News analysis

Office rents in HK could have just hit the down button

A record bid for a car park in Hong Kong's central business district could be an indicator the city's crazy commercial property price boom is about to end.

Henderson Land Development paid HK$23.3 billion (S$4.1 billion) for what was the first piece of commercial land to be sold by the government in the city's Central district since 1996.

Office space in Central ranks among the world's priciest, ahead of London's West End and midtown Manhattan. Vacancy rates were just 1.5 per cent in the first quarter, according to a March survey by CBRE Group.

The price Henderson paid signals the top of a market. Having effectively forked out HK$50,000 a square foot, Henderson would need to sell at a price of at least HK$60,000 to recover construction and development costs. The most expensive office spaces in Hong Kong are going for around HK$39,700 (at 9 Queen's Road, Central). The developer's shares fell as much as 2.9 per cent in trading on Wednesday.

Also striking was the relative absence of mainland developers, long a driving force in the city's residential market. C C Land Holdings and Shimao Property Holdings, as part of a consortium led by local firm Sino Land, were the only two Chinese companies in the bidding.

For the absence of mainland developers, Hong Kong firms have the central bank to thank.

The Hong Kong Monetary Authority tightened limits on bank loans to property developers earlier this month, saying that from June 1, developers can only borrow up to 40 per cent of a site's value, down from half currently.
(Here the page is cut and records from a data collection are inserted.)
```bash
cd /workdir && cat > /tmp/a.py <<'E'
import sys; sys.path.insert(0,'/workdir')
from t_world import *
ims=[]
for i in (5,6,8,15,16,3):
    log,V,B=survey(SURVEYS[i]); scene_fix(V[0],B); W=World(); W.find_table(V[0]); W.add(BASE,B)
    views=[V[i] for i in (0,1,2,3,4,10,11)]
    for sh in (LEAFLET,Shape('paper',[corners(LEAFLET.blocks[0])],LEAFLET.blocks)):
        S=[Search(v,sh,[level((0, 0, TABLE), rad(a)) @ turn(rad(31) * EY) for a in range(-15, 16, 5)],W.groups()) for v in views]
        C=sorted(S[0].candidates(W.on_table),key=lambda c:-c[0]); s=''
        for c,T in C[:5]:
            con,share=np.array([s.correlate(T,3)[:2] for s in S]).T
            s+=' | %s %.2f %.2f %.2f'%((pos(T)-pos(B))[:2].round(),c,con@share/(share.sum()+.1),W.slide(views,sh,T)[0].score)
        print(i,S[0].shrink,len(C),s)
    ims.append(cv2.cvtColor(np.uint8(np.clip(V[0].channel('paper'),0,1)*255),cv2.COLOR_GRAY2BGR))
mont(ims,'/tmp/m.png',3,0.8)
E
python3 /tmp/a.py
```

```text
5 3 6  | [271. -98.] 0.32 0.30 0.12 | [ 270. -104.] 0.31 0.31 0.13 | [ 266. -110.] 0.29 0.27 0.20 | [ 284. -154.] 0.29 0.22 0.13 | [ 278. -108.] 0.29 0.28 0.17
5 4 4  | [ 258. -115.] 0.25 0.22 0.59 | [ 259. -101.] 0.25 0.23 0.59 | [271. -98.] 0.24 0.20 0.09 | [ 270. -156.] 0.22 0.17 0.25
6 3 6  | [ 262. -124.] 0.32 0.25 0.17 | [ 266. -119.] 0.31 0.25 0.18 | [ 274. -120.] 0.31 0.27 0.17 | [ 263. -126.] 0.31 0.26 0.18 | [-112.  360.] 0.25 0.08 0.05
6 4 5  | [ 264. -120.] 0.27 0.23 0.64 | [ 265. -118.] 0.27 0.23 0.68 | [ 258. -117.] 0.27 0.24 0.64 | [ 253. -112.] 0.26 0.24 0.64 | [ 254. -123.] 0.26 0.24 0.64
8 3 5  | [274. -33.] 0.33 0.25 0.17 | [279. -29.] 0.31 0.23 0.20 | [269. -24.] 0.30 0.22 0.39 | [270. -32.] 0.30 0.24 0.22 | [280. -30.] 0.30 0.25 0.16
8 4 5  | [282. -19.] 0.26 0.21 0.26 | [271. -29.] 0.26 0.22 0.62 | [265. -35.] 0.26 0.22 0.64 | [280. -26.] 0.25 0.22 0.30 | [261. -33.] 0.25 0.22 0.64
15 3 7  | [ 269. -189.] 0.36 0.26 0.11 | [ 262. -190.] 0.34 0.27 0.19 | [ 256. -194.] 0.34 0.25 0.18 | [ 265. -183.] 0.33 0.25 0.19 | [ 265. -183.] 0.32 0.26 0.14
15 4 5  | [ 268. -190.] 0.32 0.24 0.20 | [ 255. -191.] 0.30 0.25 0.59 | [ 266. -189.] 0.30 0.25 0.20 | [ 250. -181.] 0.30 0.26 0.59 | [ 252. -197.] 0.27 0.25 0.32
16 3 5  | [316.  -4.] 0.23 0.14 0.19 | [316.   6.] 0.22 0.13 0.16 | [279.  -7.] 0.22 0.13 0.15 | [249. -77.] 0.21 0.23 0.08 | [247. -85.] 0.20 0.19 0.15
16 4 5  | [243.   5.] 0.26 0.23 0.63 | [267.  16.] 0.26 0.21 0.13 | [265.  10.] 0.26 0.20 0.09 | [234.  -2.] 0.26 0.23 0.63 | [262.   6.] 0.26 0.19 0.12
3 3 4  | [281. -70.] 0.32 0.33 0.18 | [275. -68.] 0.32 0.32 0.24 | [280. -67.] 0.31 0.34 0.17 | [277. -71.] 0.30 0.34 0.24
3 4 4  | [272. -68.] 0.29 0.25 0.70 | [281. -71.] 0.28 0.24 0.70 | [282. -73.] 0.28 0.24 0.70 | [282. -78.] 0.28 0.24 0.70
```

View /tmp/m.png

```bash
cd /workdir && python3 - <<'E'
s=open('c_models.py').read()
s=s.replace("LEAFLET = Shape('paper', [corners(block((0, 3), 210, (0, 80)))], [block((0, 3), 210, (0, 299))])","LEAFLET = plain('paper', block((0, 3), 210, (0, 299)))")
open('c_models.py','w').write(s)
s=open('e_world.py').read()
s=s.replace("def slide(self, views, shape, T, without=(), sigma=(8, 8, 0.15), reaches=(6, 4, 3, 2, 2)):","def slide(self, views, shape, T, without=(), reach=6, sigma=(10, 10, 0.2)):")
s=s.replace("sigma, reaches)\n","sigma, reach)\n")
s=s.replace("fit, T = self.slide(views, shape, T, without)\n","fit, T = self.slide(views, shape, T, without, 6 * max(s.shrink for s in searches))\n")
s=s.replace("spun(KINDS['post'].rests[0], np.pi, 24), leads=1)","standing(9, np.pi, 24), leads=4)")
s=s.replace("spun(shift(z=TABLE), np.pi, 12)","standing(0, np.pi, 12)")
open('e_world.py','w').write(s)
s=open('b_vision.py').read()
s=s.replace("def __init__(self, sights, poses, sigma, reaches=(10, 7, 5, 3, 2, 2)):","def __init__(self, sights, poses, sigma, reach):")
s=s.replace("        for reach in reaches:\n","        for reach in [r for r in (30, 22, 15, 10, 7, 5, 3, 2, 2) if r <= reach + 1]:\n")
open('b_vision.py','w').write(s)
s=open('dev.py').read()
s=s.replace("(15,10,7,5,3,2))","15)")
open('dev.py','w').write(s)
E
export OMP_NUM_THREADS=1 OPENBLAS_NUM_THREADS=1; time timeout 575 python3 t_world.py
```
It also cut the cap on loans for construction costs, to 80 per cent from 100 per cent, while the overall limit on bank financing for an entire project was reduced to 50 per cent of the expected value of the property, from 60 per cent. That's significant because it's typically the Chinese developers needing loans rather than the local ones.

According to Bloomberg Intelligence analyst Patrick Wong, the average net debt-to-equity ratio of six major Hong Kong developers was 22 per cent at the end of last year, versus 110 per cent for 20 firms from the mainland. Beijing has also imposed various capital controls that make it harder to get money out.

Hong Kong developers' new-found breathing space may be short-lived, however.

Options outside of Hong Kong's Central district are expanding and rather than pay CBD rents, some companies are looking further afield at places like Quarry Bay in Hong Kong island's east. And while Central is full to bursting, the supply of commercial real estate overall in Hong Kong is rising: Citigroup Inc forecasts that office completions should reach 3 million square feet this year with another 2.5 million square feet coming online next year, exceeding demand.

Hong Kong's homebuyers may have to wait a while before residential prices start to fall. But it looks as if commercial real estate has already hit the down button.

BLOOMBERG

•This column does not necessarily reflect the opinion of Bloomberg LP and its owners.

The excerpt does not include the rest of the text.